After the court moved back to Chateau de Saint-Etienne, Jean's health started to deteriorate. He had caught a rare and violent strain of Typhus that turned the skin white. There were many attempts to stop the illness, none were successful. On July 6th, early in the morning, Jean collapsed in his daughter Henriette's room. The Duchesse had been on a hunting trip with her friend, Marie Therese. Henriette had called for the guards to take him out of her room and into his chambers. Doctors were called to examine him, finding that he had little time to live. The court was called to the bedside of the Duc. Even the Regent attended this grewsome end to his life. Only one of his children was at his bedside at his death, Henriette Marie. Jean wrote his will on his deathbed, leaving many of his belongings to his family. Henriette stayed with her Father until his death, sobbing hysterically, until her Grandmother told her she must leave the room. Madame la Duchesse did not find out about the death of her husband until she returned from her hunting trip with Madame Therese.

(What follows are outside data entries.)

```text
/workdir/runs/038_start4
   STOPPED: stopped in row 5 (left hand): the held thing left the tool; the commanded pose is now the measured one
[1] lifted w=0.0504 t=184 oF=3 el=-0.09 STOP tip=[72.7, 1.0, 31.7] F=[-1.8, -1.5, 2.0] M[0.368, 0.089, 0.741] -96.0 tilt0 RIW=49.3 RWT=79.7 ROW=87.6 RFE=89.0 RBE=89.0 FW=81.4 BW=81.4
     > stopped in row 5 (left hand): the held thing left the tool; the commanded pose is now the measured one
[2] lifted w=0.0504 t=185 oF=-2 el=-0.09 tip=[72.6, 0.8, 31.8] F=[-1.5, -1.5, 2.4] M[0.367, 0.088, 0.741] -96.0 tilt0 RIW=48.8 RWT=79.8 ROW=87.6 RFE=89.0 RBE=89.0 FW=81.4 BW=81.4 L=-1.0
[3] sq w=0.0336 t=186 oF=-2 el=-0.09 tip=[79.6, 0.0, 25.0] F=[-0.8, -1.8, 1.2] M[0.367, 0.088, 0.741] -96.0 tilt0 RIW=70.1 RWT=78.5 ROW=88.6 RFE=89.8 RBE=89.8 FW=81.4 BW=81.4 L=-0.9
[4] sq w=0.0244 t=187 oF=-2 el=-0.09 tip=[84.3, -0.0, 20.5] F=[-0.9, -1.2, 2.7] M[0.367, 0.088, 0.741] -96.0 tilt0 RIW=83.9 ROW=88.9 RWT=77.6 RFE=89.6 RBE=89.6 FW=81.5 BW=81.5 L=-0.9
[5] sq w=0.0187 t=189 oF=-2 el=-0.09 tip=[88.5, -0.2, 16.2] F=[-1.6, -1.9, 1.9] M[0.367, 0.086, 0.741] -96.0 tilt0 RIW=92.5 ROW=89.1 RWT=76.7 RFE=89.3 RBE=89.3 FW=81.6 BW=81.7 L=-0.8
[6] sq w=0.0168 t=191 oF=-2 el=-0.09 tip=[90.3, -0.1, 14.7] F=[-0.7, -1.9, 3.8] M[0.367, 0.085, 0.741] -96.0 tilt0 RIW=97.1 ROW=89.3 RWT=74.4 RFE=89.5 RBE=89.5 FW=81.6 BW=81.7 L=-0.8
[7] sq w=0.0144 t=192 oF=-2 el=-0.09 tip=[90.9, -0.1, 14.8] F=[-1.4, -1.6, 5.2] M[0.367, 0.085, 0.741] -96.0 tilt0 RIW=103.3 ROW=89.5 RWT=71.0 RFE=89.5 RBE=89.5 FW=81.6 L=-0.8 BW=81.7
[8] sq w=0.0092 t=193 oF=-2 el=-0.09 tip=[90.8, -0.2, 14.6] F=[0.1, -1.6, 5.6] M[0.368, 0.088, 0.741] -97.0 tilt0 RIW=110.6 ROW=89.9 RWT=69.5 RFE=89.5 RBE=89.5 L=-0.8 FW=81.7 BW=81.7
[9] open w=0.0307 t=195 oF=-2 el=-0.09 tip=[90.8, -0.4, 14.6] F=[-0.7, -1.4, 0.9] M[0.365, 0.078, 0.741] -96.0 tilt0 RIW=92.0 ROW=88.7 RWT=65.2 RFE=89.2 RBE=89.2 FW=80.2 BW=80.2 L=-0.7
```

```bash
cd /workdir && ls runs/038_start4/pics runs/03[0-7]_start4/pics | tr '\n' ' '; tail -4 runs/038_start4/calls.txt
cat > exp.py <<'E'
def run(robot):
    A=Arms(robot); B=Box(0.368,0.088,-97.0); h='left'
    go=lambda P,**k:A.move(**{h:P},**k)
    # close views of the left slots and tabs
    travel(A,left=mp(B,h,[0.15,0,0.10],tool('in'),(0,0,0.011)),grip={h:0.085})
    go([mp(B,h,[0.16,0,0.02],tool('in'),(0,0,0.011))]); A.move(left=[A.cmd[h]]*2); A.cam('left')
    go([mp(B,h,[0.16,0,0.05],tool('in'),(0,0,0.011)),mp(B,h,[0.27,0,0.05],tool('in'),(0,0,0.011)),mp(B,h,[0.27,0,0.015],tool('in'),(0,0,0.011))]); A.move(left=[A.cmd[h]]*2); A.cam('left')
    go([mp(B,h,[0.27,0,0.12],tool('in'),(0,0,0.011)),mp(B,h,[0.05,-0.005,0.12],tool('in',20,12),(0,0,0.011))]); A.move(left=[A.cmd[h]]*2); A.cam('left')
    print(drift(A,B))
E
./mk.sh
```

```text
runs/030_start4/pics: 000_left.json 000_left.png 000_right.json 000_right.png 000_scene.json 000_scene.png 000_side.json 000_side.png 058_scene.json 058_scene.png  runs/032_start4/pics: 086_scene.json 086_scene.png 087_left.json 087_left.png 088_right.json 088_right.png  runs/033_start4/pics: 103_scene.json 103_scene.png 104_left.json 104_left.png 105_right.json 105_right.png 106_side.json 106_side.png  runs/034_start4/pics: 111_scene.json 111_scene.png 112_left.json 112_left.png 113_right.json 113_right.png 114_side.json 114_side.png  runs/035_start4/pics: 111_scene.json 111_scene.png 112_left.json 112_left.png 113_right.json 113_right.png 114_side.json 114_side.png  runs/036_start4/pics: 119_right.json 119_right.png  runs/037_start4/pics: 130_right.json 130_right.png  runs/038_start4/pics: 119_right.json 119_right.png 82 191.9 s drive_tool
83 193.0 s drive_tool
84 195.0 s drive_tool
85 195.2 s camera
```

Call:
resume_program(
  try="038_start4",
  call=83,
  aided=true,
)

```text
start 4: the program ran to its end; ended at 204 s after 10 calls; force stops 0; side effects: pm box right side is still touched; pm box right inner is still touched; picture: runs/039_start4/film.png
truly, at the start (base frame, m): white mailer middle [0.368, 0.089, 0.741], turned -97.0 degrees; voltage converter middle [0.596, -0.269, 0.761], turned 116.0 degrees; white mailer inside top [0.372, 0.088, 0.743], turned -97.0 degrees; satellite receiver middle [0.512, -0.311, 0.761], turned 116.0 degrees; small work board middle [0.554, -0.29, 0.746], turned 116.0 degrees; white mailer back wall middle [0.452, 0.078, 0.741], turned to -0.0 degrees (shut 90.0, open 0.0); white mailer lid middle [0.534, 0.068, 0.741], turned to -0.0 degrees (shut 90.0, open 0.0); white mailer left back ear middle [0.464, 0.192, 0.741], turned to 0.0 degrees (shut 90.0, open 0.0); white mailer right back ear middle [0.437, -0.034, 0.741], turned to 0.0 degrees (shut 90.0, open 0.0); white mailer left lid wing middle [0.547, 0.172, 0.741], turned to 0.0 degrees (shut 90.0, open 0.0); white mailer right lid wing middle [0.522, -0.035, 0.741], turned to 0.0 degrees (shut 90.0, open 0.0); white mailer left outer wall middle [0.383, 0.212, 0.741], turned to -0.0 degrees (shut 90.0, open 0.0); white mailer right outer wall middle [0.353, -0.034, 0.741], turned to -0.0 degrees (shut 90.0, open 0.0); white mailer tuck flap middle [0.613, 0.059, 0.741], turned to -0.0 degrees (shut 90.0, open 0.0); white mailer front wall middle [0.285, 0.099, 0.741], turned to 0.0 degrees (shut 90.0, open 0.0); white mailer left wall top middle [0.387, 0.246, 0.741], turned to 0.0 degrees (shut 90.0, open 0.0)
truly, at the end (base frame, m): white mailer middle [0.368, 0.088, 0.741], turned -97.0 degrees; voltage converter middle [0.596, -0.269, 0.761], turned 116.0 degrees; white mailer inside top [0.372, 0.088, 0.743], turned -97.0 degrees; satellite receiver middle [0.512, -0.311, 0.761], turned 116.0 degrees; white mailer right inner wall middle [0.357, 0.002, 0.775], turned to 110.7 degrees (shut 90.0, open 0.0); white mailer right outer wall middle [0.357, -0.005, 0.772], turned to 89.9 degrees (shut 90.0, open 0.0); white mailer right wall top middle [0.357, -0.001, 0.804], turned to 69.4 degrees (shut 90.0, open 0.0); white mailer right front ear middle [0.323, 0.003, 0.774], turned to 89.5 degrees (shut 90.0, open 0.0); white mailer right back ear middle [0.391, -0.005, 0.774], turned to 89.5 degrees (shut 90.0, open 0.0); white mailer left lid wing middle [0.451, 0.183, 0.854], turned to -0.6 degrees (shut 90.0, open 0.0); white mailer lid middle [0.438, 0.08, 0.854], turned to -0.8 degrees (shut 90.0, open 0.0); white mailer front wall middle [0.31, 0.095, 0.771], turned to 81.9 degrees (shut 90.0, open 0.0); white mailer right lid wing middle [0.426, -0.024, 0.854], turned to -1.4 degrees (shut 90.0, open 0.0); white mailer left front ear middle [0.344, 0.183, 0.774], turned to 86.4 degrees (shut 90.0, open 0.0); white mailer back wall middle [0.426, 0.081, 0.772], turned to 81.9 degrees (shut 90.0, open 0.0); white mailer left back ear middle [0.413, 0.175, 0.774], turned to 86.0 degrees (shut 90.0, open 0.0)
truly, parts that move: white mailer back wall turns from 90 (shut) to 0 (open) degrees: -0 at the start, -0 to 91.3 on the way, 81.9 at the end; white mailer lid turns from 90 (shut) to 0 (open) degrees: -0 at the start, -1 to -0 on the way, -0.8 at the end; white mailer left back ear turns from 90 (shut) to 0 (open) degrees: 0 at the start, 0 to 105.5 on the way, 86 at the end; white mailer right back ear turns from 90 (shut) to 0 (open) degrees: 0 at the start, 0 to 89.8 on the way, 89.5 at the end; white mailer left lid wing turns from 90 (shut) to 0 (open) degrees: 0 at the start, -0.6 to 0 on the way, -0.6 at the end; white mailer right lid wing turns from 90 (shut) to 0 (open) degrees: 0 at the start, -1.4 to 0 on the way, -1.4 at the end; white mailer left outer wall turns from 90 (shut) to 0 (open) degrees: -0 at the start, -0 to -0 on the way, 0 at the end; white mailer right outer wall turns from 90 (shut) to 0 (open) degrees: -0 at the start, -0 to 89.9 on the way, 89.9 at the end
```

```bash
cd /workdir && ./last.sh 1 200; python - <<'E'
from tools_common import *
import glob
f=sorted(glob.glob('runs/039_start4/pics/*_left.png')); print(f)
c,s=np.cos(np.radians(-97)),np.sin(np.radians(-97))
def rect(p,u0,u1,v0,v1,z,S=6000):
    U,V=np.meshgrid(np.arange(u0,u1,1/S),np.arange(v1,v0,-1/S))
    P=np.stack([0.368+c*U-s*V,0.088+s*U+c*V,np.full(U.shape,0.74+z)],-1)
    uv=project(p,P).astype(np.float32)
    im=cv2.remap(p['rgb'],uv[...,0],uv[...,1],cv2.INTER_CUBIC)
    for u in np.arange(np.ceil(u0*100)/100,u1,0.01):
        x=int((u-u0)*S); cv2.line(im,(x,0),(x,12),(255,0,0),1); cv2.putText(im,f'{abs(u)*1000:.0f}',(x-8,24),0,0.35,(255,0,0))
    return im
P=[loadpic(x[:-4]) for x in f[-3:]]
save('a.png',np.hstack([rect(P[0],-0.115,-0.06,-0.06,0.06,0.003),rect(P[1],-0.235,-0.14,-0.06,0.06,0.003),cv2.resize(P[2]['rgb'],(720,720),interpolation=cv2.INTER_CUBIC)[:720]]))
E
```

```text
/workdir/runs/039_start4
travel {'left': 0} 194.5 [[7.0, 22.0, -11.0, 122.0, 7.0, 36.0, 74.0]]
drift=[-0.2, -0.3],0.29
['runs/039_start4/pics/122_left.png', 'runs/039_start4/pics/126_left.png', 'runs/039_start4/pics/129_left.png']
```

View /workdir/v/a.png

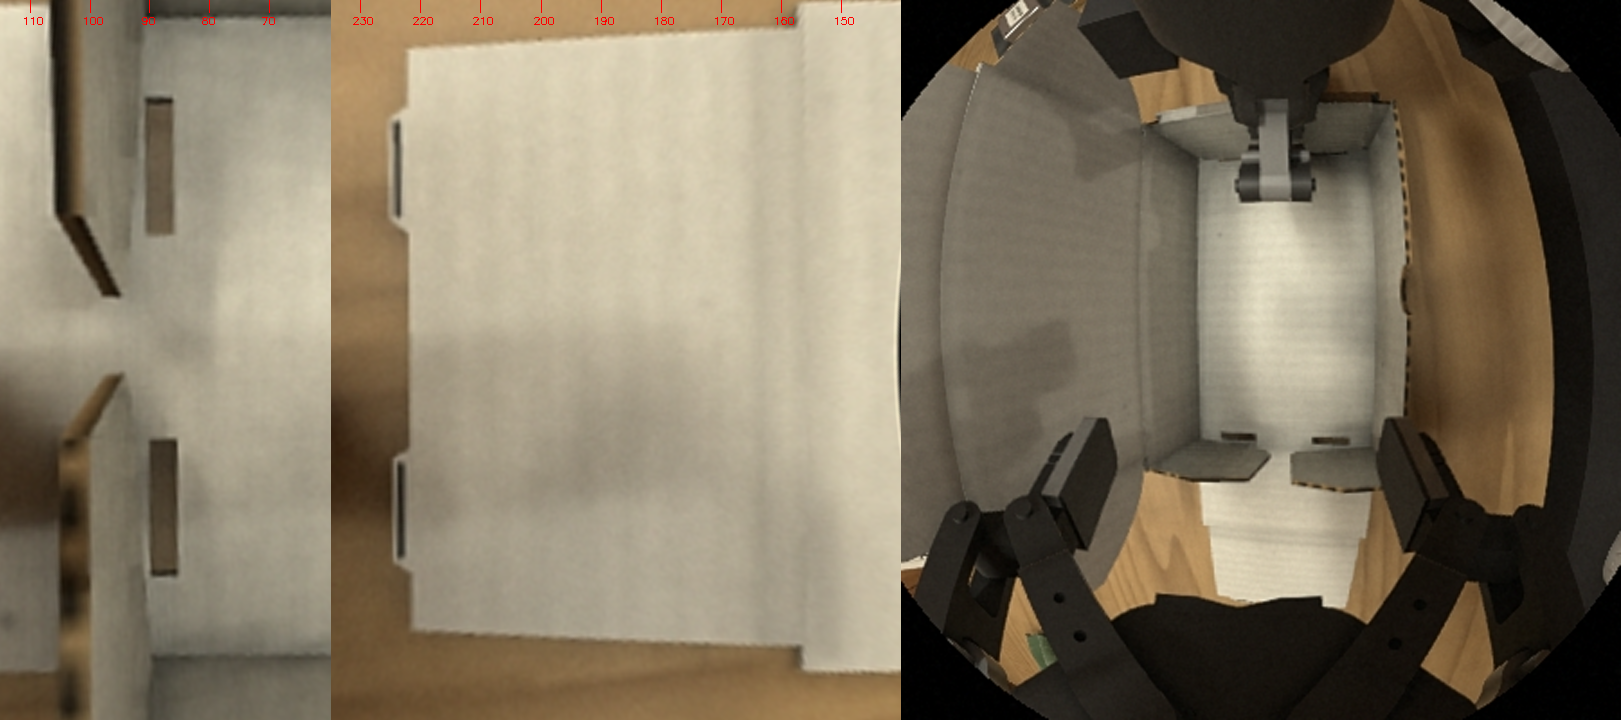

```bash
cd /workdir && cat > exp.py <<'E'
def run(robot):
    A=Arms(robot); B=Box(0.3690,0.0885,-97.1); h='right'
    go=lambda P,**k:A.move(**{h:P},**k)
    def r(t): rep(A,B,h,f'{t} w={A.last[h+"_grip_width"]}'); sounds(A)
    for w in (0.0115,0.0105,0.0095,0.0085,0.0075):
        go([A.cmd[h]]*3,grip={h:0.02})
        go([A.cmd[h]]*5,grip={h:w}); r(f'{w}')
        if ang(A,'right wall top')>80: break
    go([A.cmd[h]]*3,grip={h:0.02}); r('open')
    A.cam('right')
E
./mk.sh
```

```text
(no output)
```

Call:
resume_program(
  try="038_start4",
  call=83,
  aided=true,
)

Jean-Claude, the Duc d'Orleans, was buried in the Chateau de Vincennes in the Necropolis Wing alongside his daughter Jeanne and her family.
To his marriage with Élisabeth Josephine he had four legitimate children, with their styles at the time of their birth;
- Marie-Louise Antoinette, Comtesse de Toulouse (1727 - 1749)
- Louis Charles, Petit Seigneur (1729 - 1743)
- Henriette Marie, Duchesse de Anonde (1730 - 1747)
- Jeanne Sophie, Comtesse de Treves (1731 - 1756)
Unlike his grandfather and great-grandfather, Jean had no illegitimate children proclaimed.